How to Evaluate Australian AI Tax Research Platforms
The Australian AI tax research market is emerging, with several platforms taking different approaches. When evaluating any AI tax research tool — Lawg, SavvyWise, or others — these are the dimensions that matter most for professional tax work. Below we compare Lawg and SavvyWise across each dimension and explain why it matters.
Feature Comparison
| Feature | Lawg | SavvyWise | Why This Matters |
|---|---|---|---|
| Focus | Purpose-built AI tax research agent | Tax research + general AI assistant | A dedicated tax research tool can optimise every layer of its architecture for professional tax work — routing, evidence ranking, citation formatting — while a general assistant must serve many use cases. |
| Document corpus | Curated Australian tax corpus with multi-domain reasoning | Size not publicly specified | A well-curated, domain-specific corpus means fewer blind spots when researching niche tax areas like Division 7A through trusts or FIRB fee calculations. |
| Knowledge graph | Yes — INTERPRETS/CITES/AMENDS relationships | Not publicly documented | A knowledge graph maps how authorities relate to each other — which cases interpret which sections, which rulings amend which provisions.
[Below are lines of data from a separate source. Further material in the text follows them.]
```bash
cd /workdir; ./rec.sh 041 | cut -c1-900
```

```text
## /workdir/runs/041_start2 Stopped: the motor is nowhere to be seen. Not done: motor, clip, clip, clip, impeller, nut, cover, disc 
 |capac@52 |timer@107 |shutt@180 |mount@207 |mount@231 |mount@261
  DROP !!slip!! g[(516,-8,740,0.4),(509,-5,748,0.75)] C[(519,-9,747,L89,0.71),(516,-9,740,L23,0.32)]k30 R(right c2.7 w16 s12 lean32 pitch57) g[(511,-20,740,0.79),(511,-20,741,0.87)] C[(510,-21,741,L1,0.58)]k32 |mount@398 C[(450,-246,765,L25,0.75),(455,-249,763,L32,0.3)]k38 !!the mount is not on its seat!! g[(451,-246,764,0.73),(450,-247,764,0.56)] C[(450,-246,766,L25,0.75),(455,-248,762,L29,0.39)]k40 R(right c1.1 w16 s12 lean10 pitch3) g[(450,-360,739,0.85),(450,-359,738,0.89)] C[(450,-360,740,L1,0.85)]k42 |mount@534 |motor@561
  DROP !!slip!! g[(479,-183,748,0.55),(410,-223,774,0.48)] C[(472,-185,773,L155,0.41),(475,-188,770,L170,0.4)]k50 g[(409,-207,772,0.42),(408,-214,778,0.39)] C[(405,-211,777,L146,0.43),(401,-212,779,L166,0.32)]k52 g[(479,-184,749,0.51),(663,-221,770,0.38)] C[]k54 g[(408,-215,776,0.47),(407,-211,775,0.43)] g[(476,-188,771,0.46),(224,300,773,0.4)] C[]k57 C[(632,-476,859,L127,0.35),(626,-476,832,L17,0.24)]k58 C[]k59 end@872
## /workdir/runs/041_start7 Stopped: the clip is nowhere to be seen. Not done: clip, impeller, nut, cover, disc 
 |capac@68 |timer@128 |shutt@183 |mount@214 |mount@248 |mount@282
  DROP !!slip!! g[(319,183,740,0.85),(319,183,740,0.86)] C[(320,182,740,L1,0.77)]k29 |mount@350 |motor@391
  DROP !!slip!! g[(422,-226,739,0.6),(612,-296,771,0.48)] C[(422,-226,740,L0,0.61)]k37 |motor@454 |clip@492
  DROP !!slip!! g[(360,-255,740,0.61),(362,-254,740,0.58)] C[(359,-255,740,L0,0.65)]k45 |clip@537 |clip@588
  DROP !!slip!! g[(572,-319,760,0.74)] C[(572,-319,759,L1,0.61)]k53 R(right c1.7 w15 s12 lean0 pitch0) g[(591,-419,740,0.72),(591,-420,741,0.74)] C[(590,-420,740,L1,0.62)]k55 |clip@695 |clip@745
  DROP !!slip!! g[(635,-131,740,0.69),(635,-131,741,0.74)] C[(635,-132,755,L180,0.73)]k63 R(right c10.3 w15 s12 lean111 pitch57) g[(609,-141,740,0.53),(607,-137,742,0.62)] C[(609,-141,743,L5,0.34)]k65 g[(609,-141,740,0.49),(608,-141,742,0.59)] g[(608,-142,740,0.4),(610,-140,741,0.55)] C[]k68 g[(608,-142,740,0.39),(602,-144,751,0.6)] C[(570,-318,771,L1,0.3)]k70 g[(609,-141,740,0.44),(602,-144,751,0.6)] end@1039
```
Without it, research is keyword matching rather than structured reasoning. |
| Citation system | Inline [R1], [R2] with one-click source access | Source references included | For professional tax work, every claim must be verifiable. One-click citation verification means practitioners can confirm the source in seconds rather than manually searching for it. |
| Tax domain coverage | 7 automatic intent domains | Broad tax coverage | Automatic domain routing means the system understands whether your question is about income tax, GST, FBT, or SMSF and adjusts its research strategy accordingly. |
| General AI features | Tax research agent only | Writing, Excel formulas, meeting prep | Some firms value a single tool that handles research plus general business tasks. Others prefer a dedicated research tool with deeper specialisation. |
| Pricing | Free during beta | Commercial pricing (post-beta) | Cost is a critical factor for small and mid-sized firms that may already be paying $3,000–$20,000/year for traditional platforms. |
| Australian ownership | Yes — Australian company | Yes — Australian company | Australian ownership provides jurisdictional alignment and potential data sovereignty advantages for firms handling sensitive client information. |
SavvyWise Strengths
- Established user base with 1,500+ accountants reported
- Exited beta in November 2025 with commercial pricing
- Founded by CPA-qualified practitioner
- General-purpose AI assistant features beyond tax research
- Fair Work Awards and international tax agreements coverage
SavvyWise Limitations
- Broader feature scope (general AI assistant) means tax research is one of several priorities
- Document corpus size not publicly specified for direct comparison
- Knowledge graph or authority relationship mapping not publicly documented
When to Choose Each
Choose Lawg when:
You want the deepest possible citation-backed tax research with a knowledge graph that maps relationships between legislation, rulings, and case law. Best for firms that prioritise research accuracy and source verification.
Choose SavvyWise when:
You want an all-in-one AI assistant that handles tax research alongside general business tasks like writing advice, meeting preparation, and Excel formulas.
Our Honest Take
The Australian AI tax research market is still young, and both Lawg and SavvyWise represent different visions for how AI should serve accountants. Lawg bets on depth — a dedicated tax research agent with a knowledge graph and citation verification. SavvyWise bets on breadth — a general AI assistant that includes tax research alongside other capabilities. The right choice depends on your firm's priorities. We recommend evaluating both with real client scenarios and choosing based on which approach delivers more value for your specific workflow.